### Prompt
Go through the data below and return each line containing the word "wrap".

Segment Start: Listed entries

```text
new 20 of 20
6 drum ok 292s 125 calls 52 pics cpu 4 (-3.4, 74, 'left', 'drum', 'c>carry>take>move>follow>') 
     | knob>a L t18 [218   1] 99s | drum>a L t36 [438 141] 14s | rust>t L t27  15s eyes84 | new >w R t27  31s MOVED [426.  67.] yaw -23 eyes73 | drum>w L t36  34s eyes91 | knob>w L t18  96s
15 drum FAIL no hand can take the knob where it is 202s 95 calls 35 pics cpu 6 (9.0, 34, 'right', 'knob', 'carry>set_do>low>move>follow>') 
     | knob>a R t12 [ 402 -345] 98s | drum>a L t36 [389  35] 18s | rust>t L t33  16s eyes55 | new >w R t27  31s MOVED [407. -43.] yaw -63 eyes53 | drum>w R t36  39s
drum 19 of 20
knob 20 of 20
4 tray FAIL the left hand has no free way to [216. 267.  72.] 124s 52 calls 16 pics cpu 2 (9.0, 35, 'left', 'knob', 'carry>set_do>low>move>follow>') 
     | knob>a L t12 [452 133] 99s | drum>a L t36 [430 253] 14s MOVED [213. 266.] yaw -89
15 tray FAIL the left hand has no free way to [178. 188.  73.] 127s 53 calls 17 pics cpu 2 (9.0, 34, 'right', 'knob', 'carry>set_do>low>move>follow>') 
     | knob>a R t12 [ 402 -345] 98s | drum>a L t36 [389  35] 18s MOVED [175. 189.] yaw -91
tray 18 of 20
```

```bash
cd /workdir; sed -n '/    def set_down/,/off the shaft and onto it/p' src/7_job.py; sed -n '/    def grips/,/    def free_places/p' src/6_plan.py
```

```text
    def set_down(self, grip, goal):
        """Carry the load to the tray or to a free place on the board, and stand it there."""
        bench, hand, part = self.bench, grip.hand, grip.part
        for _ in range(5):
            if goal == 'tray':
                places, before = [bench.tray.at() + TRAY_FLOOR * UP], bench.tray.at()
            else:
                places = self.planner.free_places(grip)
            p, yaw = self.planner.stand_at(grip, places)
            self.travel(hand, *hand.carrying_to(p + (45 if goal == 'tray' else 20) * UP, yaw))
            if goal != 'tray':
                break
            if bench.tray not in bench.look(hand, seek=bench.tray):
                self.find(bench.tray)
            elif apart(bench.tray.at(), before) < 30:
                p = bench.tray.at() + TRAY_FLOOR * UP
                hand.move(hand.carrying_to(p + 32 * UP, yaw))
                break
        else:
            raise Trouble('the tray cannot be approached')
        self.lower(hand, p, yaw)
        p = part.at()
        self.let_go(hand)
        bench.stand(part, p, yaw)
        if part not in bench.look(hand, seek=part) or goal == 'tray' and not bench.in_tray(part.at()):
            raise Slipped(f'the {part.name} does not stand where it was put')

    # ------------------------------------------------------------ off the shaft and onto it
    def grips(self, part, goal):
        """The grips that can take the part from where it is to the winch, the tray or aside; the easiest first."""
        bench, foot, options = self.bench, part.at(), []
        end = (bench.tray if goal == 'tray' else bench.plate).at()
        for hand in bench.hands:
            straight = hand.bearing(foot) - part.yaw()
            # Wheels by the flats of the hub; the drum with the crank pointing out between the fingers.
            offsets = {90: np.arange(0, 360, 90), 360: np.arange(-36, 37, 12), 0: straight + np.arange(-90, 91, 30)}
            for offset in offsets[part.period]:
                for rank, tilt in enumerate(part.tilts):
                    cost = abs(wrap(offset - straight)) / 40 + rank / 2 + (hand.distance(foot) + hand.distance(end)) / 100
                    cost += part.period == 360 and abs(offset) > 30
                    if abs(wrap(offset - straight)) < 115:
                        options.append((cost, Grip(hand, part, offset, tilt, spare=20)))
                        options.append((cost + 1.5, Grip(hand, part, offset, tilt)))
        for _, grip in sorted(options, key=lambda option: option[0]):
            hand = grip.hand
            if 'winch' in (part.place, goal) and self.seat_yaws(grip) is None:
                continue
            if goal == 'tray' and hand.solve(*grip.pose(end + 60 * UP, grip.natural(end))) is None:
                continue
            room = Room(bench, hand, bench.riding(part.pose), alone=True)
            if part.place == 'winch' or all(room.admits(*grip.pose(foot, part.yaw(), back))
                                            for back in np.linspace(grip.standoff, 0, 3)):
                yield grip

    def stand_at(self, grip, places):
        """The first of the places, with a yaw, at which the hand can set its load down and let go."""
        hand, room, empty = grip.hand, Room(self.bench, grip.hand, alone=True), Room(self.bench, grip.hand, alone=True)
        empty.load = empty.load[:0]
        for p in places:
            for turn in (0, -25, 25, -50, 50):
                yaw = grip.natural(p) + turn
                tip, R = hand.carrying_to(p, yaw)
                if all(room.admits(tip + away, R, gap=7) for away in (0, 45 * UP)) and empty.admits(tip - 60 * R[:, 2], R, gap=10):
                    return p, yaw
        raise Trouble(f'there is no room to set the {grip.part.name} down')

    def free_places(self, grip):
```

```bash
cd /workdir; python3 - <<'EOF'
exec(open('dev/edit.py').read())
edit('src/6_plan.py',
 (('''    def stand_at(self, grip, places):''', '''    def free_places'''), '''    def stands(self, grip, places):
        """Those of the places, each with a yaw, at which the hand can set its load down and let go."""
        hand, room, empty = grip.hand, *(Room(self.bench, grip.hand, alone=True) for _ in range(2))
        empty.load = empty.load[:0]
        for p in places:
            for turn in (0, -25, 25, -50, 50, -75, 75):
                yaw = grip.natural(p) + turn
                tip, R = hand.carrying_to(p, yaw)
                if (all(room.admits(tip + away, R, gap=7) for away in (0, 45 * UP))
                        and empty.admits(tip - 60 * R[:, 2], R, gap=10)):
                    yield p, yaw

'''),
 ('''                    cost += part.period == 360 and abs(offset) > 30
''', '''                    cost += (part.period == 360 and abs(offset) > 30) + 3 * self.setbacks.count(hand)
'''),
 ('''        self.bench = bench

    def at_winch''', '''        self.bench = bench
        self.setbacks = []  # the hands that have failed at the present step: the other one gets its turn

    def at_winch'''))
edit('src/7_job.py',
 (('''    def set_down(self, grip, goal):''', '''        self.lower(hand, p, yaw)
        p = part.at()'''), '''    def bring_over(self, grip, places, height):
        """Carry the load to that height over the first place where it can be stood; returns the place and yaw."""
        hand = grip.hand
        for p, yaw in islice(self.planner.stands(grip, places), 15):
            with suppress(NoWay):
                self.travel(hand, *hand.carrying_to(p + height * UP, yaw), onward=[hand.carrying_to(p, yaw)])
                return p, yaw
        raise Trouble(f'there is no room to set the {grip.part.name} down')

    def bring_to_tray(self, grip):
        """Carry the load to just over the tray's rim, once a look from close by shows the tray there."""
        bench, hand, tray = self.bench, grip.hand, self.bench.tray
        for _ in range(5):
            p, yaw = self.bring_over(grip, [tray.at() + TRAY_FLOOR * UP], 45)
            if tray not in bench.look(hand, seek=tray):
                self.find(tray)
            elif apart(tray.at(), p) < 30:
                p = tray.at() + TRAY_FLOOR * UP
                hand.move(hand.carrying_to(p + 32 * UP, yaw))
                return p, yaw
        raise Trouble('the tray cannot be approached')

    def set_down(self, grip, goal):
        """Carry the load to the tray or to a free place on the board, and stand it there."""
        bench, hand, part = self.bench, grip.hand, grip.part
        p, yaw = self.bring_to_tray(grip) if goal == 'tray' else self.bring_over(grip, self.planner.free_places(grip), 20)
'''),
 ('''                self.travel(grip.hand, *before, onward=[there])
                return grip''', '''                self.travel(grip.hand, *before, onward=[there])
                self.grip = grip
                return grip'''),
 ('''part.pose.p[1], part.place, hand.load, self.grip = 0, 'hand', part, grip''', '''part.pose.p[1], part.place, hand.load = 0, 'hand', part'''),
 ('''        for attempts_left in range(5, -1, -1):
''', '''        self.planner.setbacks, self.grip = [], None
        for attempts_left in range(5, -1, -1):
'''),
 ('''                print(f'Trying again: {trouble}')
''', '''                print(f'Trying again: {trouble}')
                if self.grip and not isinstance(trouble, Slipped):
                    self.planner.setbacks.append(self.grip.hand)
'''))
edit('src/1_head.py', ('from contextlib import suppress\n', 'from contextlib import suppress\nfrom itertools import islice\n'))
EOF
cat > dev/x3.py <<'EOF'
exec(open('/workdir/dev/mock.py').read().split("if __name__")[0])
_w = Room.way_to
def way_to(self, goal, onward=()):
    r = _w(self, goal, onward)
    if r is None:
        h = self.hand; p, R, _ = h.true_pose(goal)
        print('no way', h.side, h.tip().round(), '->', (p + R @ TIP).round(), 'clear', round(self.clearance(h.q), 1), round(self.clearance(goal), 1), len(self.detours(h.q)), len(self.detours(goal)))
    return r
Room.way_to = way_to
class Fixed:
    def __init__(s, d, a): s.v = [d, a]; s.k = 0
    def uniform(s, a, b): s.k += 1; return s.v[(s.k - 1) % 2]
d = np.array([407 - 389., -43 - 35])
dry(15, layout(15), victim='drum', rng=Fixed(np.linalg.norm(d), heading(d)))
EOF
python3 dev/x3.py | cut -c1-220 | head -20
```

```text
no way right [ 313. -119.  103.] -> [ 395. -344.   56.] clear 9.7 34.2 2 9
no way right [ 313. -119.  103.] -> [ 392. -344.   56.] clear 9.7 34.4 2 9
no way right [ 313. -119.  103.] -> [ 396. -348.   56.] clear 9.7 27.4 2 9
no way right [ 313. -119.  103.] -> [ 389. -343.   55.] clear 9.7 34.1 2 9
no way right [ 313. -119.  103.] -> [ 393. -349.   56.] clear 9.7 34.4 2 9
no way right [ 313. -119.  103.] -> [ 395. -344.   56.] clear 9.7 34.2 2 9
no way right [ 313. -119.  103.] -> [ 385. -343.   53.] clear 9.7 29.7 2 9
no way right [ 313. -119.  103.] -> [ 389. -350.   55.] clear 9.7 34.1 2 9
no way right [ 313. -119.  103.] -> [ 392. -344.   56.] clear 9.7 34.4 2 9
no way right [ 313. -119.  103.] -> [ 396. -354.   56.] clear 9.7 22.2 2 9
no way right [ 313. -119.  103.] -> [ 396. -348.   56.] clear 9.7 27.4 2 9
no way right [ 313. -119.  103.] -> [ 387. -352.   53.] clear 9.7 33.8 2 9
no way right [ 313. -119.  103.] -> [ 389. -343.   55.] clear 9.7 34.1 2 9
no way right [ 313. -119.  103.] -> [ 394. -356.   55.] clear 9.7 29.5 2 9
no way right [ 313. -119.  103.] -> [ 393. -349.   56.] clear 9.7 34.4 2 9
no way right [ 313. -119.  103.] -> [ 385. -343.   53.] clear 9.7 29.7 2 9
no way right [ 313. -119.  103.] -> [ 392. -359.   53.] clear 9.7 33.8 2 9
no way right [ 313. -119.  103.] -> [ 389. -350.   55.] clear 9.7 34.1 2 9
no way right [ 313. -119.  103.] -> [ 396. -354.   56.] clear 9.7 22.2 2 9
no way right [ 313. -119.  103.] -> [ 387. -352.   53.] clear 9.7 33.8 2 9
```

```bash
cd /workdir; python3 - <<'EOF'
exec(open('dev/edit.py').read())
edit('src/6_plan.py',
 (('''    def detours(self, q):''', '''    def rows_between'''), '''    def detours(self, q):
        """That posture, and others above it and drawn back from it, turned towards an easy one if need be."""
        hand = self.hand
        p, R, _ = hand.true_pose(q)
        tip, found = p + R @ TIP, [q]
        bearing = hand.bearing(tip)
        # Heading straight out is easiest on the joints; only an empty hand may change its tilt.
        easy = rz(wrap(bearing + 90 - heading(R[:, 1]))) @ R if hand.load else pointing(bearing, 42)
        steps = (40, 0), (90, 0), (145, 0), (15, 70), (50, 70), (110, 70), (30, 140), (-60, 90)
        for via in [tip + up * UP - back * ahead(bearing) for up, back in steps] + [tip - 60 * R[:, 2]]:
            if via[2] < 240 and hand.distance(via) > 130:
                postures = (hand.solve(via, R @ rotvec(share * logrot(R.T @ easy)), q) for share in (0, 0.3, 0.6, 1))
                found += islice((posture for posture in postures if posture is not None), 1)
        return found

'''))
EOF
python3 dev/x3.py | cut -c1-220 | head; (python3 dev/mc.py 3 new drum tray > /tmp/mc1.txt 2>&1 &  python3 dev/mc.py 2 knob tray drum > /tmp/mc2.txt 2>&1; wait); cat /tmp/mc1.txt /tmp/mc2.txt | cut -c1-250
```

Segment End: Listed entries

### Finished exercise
                    cost = abs(wrap(offset - straight)) / 40 + rank / 2 + (hand.distance(foot) + hand.distance(end)) / 100
                    if abs(wrap(offset - straight)) < 115:
        easy = rz(wrap(bearing + 90 - heading(R[:, 1]))) @ R if hand.load else pointing(bearing, 42)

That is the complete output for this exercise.